Robin had fashioned herself a sort of backpack, in which she had some provisions—sandwiches, a couple of tomatoes, a couple of apples, a couple of boiled ears of corn. The backpack also contained, just in case, one hundred bills in the denomination of one hundred dollars each.
She turned to Hreapha and beckoned for her to follow, and the two of them started out. It was not easy. Adam was right that it was the hardest hike she’d ever made. It took almost an hour simply to reach the end—or the beginning—of the trail that led down the mountain, the place where Sugrue had burned his truck. To reach it, there were places where she had to boost Hreapha to get her up the sides of bluffs and out of ravines and gorges. She herself slipped and fell more than once. And even after they reached the remains of the trail, the trail itself was washed out in places and in other places extremely rocky and rough, and it wound back and forth, back and forth, as it crept down the mountain.
When at long last the trail reached the foot of the mountain and met the dirt road at a T, and the dirt road actually had the imprint of car tires in it, Robin started singing, a swelling chant of exultation at having escaped the mountain. She blinked back tears of joy. At the same time she was fearful of actually meeting somebody for the first time, of a car coming along, of her being exposed and spotted and approached and caught. Also she wasn’t sure which direction on the dirt road she should take. Her inclination was to turn left but Hreapha said “Hreapha!” and nudged Robin’s leg in the direction of turning right. From the turning Robin could see a pasture in which grazed several cows of the same color and coat as Bess, and she asked, “Is that where you got Bess
?” and Hreapha wagged her tail. The owner of the cows must live nearby, she realized, but it wasn’t Stay More, not the place she wanted to go. So she heeded Hreapha’s guidance and took the road to the right, to the southeast.
Along the road that flanked the east feet of Madewell and Ledbetter Mountains, a one-lane dirt road that climbed and dipped and twisted and turned, Robin noticed a few, a very few, houses or other buildings, not one of them in use. And she encountered no traffic, no people, and the only creature she saw was a skunk crossing the road. Still, she felt a constant sense of excitement in anticipation of soon seeing an actual person.
It was late afternoon when Hreapha said “HREAPHA!” and bounded on ahead out of sight, but she soon came back, in the company of several other dogs, one of them the big shaggy fellow that Robin recognized as Yowrfrowr, and another dog that Robin also recognized but hadn’t seen for many a year: Hruschka, as well as an assortment of dogs that appeared to be Hruschka’s offspring. They were all announcing their names and busily chatting with Hreapha in dogtalk. Robin patted them one by one, and then she followed them as they led her to their home.

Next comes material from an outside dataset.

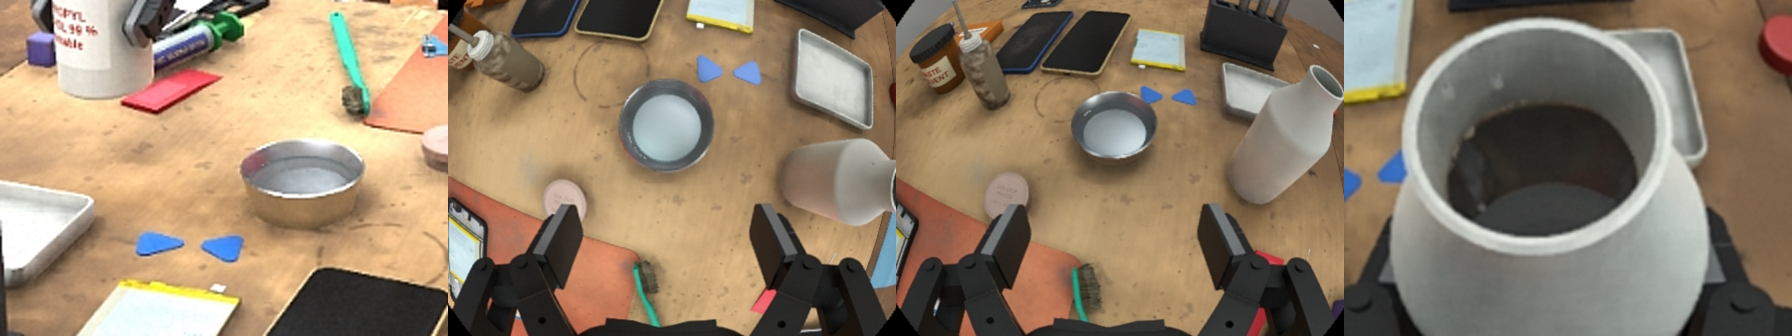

Robin had never seen that particular kind of log cabin before, consisting of two separate log cabins joined in between by a kind of breezeway where the people (and the dogs?) could lounge around in the open air out of the sun or rain. At the moment the only loungers were cats, and they were all over the place, in the breezeway and around the yard. Robin loved cats and wished she could go closer and admire them, but she was very nervous because obviously somebody lived here and she might soon be meeting one or more live people, and she hadn’t even given any thought to what she would say. She was scared, really.